D.C. Revises Revenue Estimates Down But Will Mind Its Debt Cap

WASHINGTON — The District of Columbia is lowering its revenue estimates for fiscal 2010 and 2011 amid the weak economy, but it’s making sure it will stay within its debt cap, chief financial officer Natwar Gandhi said Monday.

Total revenues for fiscal 2010, which ends Sept. 30, have been revised lower by $45.4 million from a February estimate, Gandhi said at a press briefing. Revenues for fiscal 2011 are now estimated to be $99.8 million less than that estimate. Revenues for fiscal 2012 through 2014 also have been revised lower, he added.

Gandhi said his office “is recalculating” the district’s self-imposed 12% debt-to-expenditures debt cap, but does not see a major impact from the lower revenues.

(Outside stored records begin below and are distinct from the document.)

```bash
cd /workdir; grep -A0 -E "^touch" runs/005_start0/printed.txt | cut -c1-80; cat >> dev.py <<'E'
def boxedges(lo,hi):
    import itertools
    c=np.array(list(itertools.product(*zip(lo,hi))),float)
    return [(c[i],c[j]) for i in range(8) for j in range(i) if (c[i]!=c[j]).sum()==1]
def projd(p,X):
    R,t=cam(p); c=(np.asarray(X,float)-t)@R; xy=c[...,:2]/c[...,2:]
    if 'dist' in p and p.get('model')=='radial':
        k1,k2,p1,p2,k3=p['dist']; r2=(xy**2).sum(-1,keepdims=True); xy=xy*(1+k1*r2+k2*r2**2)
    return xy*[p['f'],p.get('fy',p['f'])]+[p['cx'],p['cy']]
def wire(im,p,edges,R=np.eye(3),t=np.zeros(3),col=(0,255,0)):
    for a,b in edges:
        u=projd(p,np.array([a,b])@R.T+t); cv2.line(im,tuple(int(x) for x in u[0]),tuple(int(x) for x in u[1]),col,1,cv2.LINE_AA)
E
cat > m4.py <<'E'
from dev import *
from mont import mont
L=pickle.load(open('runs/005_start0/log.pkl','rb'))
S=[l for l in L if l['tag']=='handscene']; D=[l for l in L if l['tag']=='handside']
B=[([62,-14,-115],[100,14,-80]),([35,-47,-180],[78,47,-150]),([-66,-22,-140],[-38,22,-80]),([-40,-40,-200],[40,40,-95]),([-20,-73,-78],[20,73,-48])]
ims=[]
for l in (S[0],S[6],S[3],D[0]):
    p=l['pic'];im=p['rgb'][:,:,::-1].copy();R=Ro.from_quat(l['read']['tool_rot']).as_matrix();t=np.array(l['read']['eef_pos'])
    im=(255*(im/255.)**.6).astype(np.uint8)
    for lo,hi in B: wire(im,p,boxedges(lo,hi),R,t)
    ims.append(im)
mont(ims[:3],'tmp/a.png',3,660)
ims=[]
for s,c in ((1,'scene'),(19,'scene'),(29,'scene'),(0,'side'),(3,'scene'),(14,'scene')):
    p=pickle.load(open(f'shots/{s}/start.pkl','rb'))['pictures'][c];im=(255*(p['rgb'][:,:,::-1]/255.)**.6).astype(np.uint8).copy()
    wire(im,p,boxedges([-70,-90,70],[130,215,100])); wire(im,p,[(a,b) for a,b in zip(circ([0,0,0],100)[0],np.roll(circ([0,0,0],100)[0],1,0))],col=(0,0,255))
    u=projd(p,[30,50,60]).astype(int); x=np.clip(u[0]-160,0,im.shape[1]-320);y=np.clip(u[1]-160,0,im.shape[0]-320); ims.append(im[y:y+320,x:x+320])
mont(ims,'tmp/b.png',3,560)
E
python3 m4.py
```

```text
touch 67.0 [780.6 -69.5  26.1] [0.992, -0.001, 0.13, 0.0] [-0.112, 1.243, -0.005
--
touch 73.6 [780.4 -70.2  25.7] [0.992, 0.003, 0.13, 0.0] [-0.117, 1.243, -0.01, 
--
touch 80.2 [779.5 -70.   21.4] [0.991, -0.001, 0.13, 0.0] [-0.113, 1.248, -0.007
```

Debt needed for the district’s five-year capital plan is already within the debt cap. However, the lower revenue estimates “might limit the flexibility” of tax-increment financing projects, he said. The revised cap could be released by the end of this week, according to another district official.

“In general, I don’t see a substantial impact on our revenue cap, primarily because we have been very conservative” in estimating the cap, he told reporters yesterday.

Individual non-withholding tax collections are expected to be down 45% for fiscal 2010 based on estimates through August. Sales taxes are forecast to be down 4.9% for the year. However, real property tax revenues are expected to be higher for fiscal 2010.

Despite the lower revenue estimates, Gandhi was upbeat about the district’s financial condition.

“Show me a jurisdiction that is doing as well as we are at this stage,” he said. Credit agencies have maintained the district’s ratings throughout the recession, Gandhi noted, adding that the district enjoys a “superb” reputation on Wall Street.

The district’s income tax-secured revenue bonds, its primary vehicle for debt issuance for the past two years, are rated AAA by Standard & Poor’s, Aa2 by Moody’s Investors Service, and AA by Fitch Ratings. Analysts have said the city’s debt cap has contributed to the high ratings.

This spring, the district issued $126.8 million of refunding bonds to get debt under the cap for the fiscal year.

Gandhi said the district refunds debt “on a regular basis” to find savings and that it will continue to stay under the 12% cap. In March, he warned in a letter to District Council members that the refunding deal was a one-time solution to get under the cap.

The transaction was estimated to save about $338 million through fiscal 2014.